正当裴果果为这事愁苦不堪时,胸上的一阵绞痛让她脸色瞬间苍白,血色褪去瘫软在地。
......
对一个人产生感情,是一件很简单的事情。
无论是好感还是厌恶。
对于裴果果来说,她现在就很依赖陈凌洲,是一种出自病人对医生的信任和托付。
对陈凌洲来说,这个坚强的小姑娘给他的感受是心疼,让他想要保护她。
病情突然加重,事不宜迟,裴果果今天就需要做微创手术。
手术后,麻醉药效过去,伤口的疼痛刺激着她,让她无法冷静,翻来覆去都是手机的幻影。
陈凌洲值班透过门外的玻璃注意到病床上来回折腾自己的裴果果,鬼使神差地走了进去。
“没人陪你吗?”他看到陪护床空无一人,便随口问道。
似乎是没想到他还在这里,裴果果有些意外的抬头,侧过来看向没有带口罩的陈凌洲,随自摇摇头。
连手机都没有了,想联系还挺麻烦。
要不是自己带着信用卡,恐怕连医院都拒之门外。
“今天你会很难熬,疼得睡不着也要休息,实在忍不了可以打止疼针。”陈凌洲建议道。
“不用了,我能忍。”
裴果果的坚持忍耐让陈凌洲惊讶,但更多的还是始料未及的心疼。
肉里钻出一个洞就已经让人受不了了,更何况她身上不止一处。
即使他和其他几位医生尽力将伤口缩小,却依旧缝了好几针。
再加上用于遏制恶性肿瘤的微创手术,这样的疼痛,不会是简单的“忍”字可以概括的。
至此,陈凌洲的表情变得柔和,那是不同于工作时的严谨,也是面对其他病人的温和,是出于对一个小女孩给予的善意和温暖。

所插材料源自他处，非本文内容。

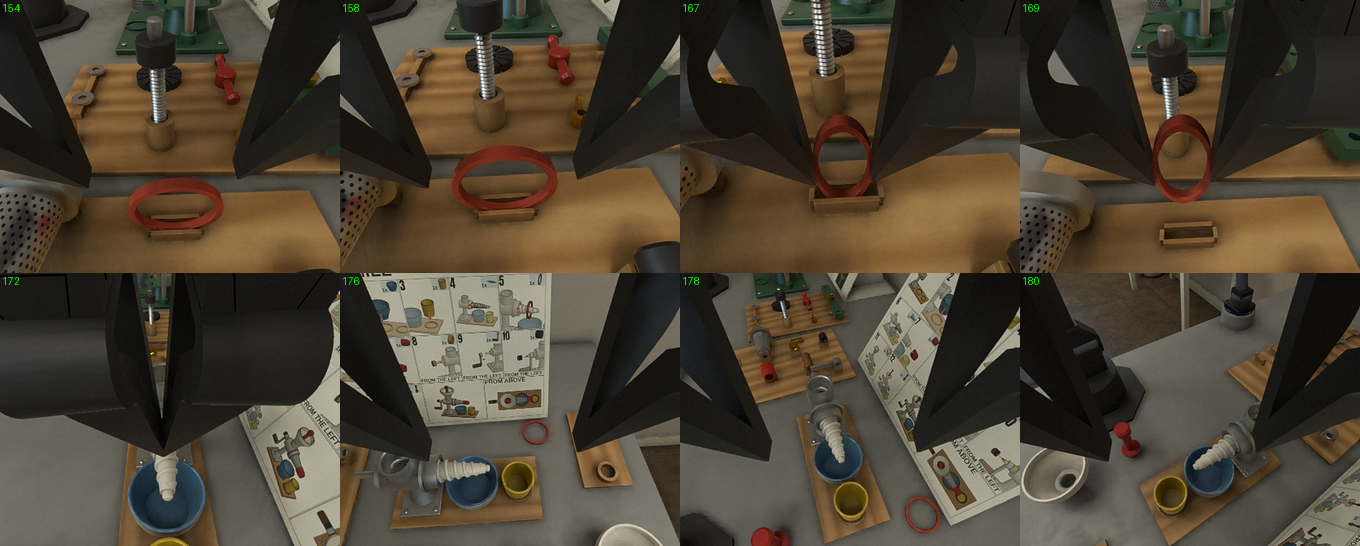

借着灯光散发的幽光,他看见少女毛茸茸的脑袋,还有下面半露的脸颊。
心下一动,走过去想要摸一摸她的头发,给她一点安慰。
蓦地,查房的护士走了进来。
见陈凌洲在这,有些诧异地看向俩人。
被这突如其来的意外打断,陈凌洲不着痕迹地收回半伸的手,语气没有异样,叮嘱道:“她不能出汗,你们多注意,伤口发炎会很麻烦。”
话落便快步离开了。
护士为裴果果掖了掖被子,裴果果看着男子远去的背影,“姐姐,陈医生多大了啊?”